Billups' difficulties have been multiplied by his matchup with Andre Miller, the 76ers' lone veteran starter who also happens to be big enough to neutralize Billups' physical strength. While Miller is shooting 53.6 percent while averaging 17.0 points and 4.6 assists in the series, Billups is 12-for-42 (28.6 percent) while averaging 13.0 points and 5.3 assists. He needs to reverse a playoff trend that dates back to last year's conference finals, when he underperformed during the Cavaliers' upset win in six games.

Prince has been the most reliable Piston by far, shutting down Iguodala (10.5 points on 22.4 percent shooting in four games) while himself hitting 19-of-21 shots during the two games in Philadelphia. But the story of Game 4 was 33-year-old forward Antonio McDyess, who came off the bench after undergoing surgery back home to repair a broken nose he suffered in Game 3 on Friday.
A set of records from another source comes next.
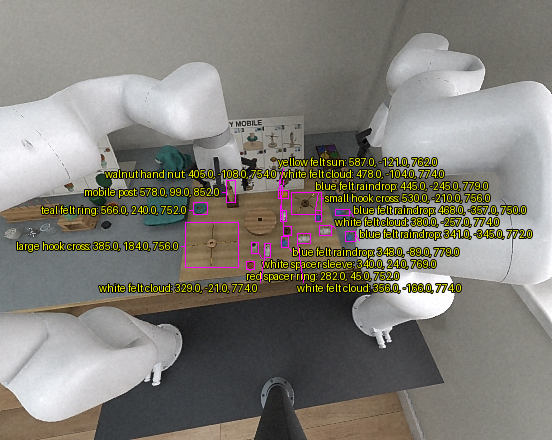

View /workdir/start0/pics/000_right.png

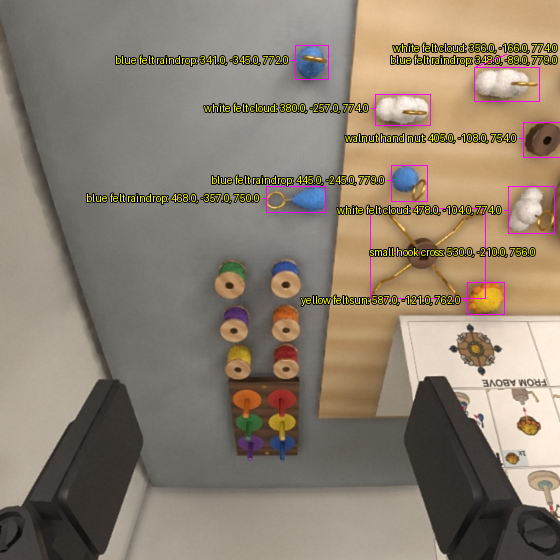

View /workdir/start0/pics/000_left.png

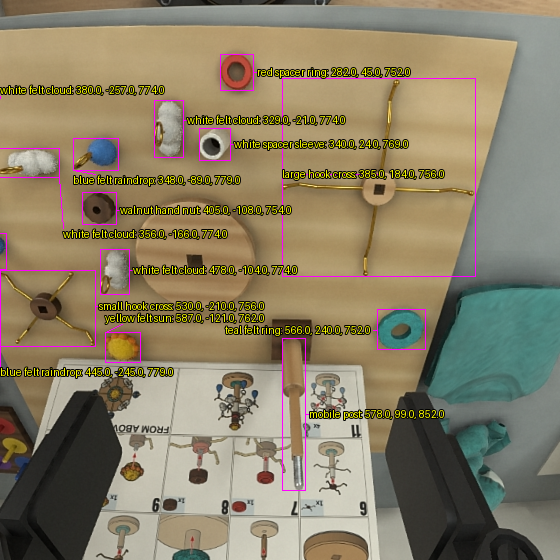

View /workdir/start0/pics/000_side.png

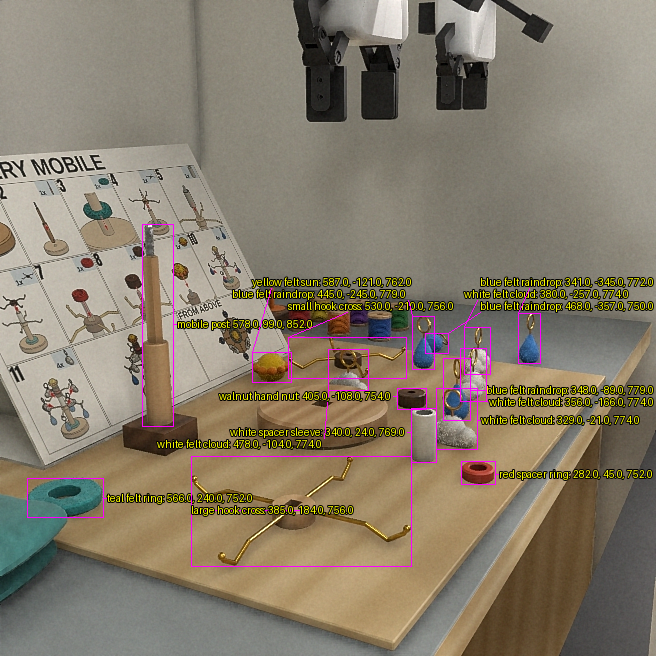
He left the team hotel in Philadelphia at 4:50 am Saturday, flew commercially to Detroit and went straight to the hospital for the operation. After a couple of hours of sleep, he flew back to Philadelphia for Game 4.

"The doctor told me I was going to miss the game,'' said McDyess, whose only food over the two days was a pregame meal of fruit Sunday afternoon. "I told him ain't no way I could miss it. It was too important for myself and for my teammates.''

McDyess overcame his misery to provide the hustle plays that kept Detroit relevant in the first half.

"That was a lot of courage on 'Dyess' part to come back,'' Prince said. "It was crazy that out of anybody on our team, he was the one playing the hardest. If it wasn't for him, we might have been down 20 at halftime instead of 10.''

McDyess is the only veteran rotation player not on the Pistons' 2004 championship team. "I want it bad,'' he said. "It would complete my career if I were to get a championship.'' He was horrified to watch the Pistons' starters yield the opening quarter Sunday. "I'm looking at it and I'm saying, We're not giving it all that we have,'' he said.

Now that they appear to be back in control of the series, can they regain their edge to match the intensity of likely future opponents Orlando in the second round and Boston thereafter?

"We can,'' McDyess said, "but we can't keep exerting so much energy like this in the first round. We have to finish these teams off so we can get some rest.''

Such bad habits are hard to break. But maybe ... maybe ... they'll derive new energy as underdogs next month should they reach the conference finals against the Celtics. In which case the Pistons won't need to dig holes from which to escape and can simply play all-out every night. Maybe in that sense it's not so difficult to understand them after all. Probably -- no, definitely -- they are ultimately more dangerous than they appear now.